MEDAN, METRODAILY – Hujan deras yang mengguyur kawasan Pekan Raya Sumatera Utara (PRSU) 2026 tak mampu membendung antusiasme masyarakat.

Memasuki hari kedelapan penyelenggaraan, sekitar 10 ribu pengunjung tetap memadati area PRSU hingga larut malam untuk menyaksikan penampilan Raim Laode dan Nufix di Panggung Utama, Sabtu (11/7/2026).

Meski cuaca kurang bersahabat, ribuan penonton tetap bertahan menikmati konser. Mereka bernyanyi bersama, mengabadikan momen dengan telepon genggam, dan larut dalam suasana meriah sepanjang penampilan kedua musisi tersebut.

Usai tampil, Raim Laode mengaku terkesan dengan antusiasme masyarakat Medan yang tetap memenuhi area konser meski hujan turun cukup deras.

"Jangan ajari orang Medan bersilaturahim. Orang Medan, mau ada hujan badai, kalau ingin berjumpa dia maju paling depan.

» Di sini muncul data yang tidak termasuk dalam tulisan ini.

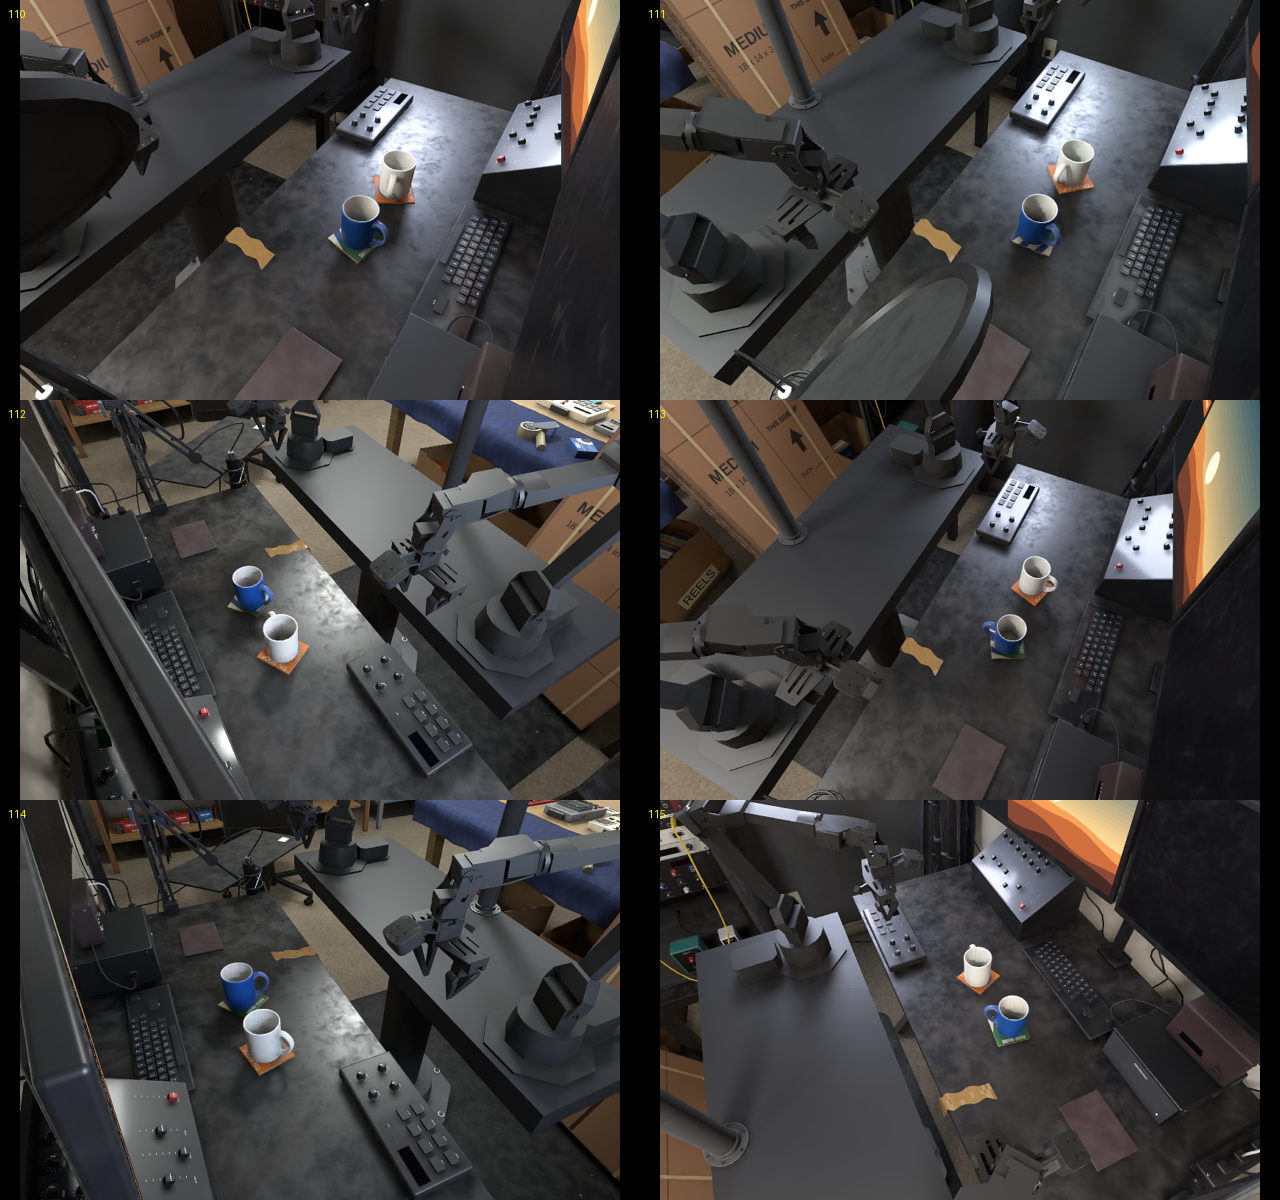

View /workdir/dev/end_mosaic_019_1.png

Dan saya sudah rasakan malam hari ini, hujan badai tetap kita senang-senang," ujar Raim.

Perjuangan Peserta dari Daerah

Di tengah kemeriahan konser, peserta Lomba Dance Kontemporer PRSU 2026 juga ikut menikmati suasana setelah menyelesaikan kompetisi yang menjadi bagian dari rangkaian kegiatan PRSU.

Salah satu yang mencuri perhatian adalah kelompok tari asal Kabupaten Padang Lawas. Mereka rela menempuh perjalanan sekitar 12 jam menuju Kota Medan demi membawa nama daerah sekaligus memperkenalkan budaya lokal kepada masyarakat.

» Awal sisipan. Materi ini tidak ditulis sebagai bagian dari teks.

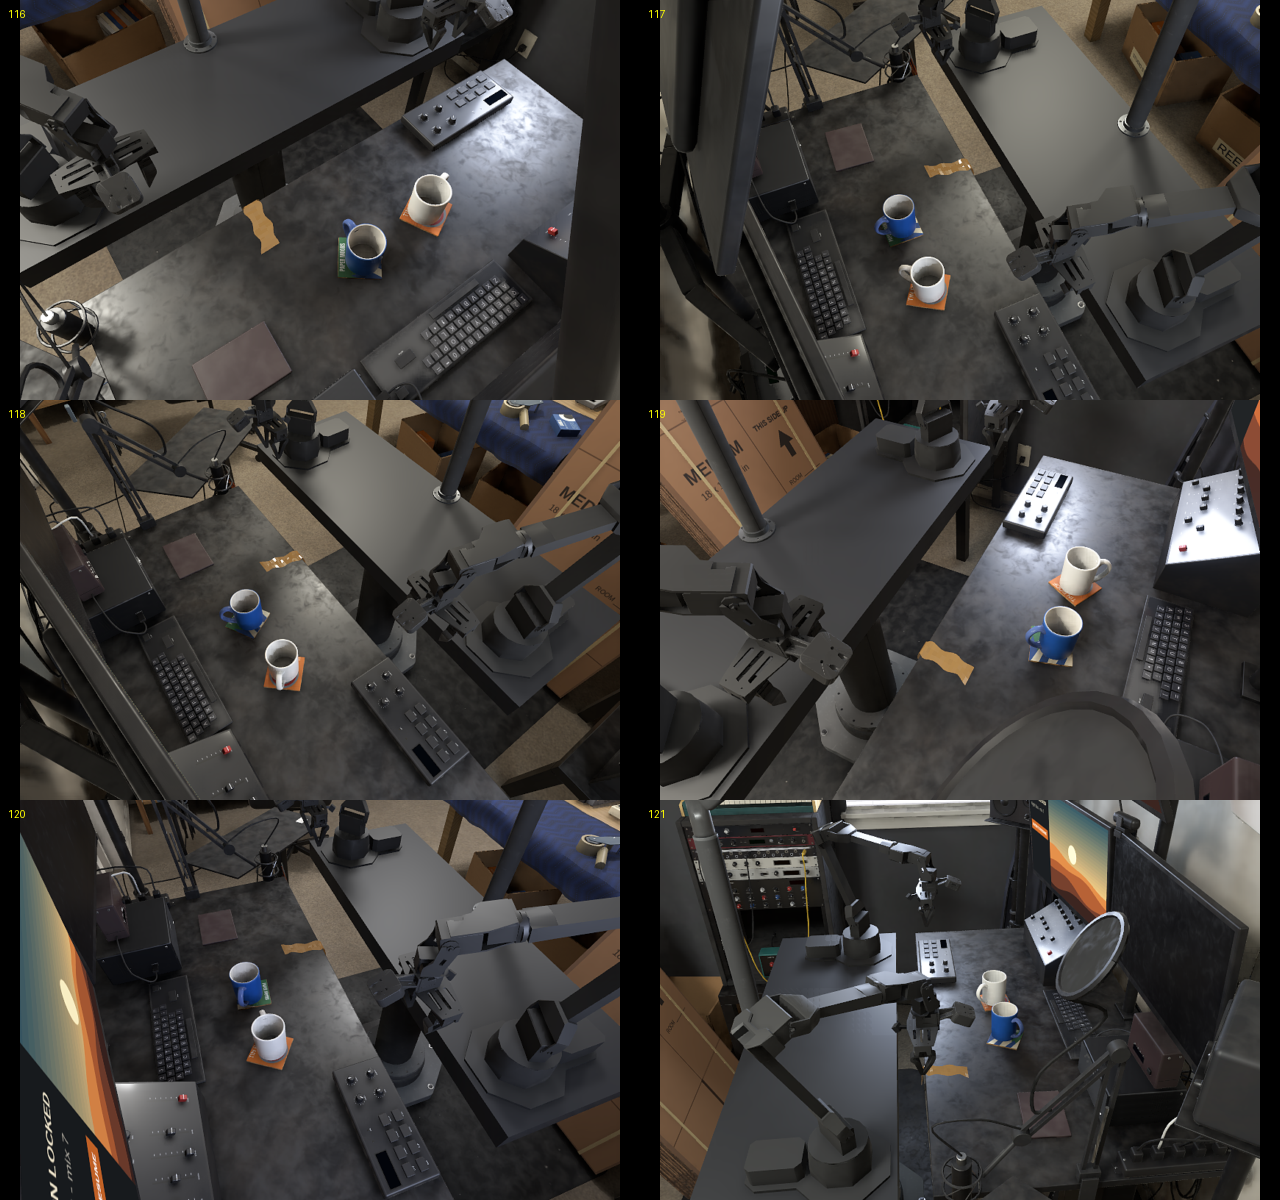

Perwakilan kelompok tari tersebut mengungkapkan, perjuangan mereka tidak hanya soal jarak tempuh, tetapi juga keterbatasan fasilitas latihan di daerah asal.

"Kami ini cuma anak-anak daerah yang cinta budaya leluhur kami. Harapan kami sederhana, lihat kami. Tolong perhatikan anak-anak daerah yang punya bakat dan kemauan keras, tetapi jalannya masih terhalang oleh fasilitas dan biaya. Kami ingin budaya Padang Lawas semakin dikenal dan terus berkembang," ujarnya.

PRSU Jadi Ruang Promosi Budaya

Antusiasme pengunjung yang tetap bertahan di tengah hujan, ditambah semangat para peserta dari berbagai daerah, menjadi gambaran bahwa PRSU bukan sekadar ajang hiburan.

Pekan Raya Sumatera Utara juga menjadi ruang bagi pelaku seni, budaya, dan ekonomi kreatif untuk menampilkan karya sekaligus memperkenalkan kekayaan budaya daerah kepada masyarakat yang lebih luas.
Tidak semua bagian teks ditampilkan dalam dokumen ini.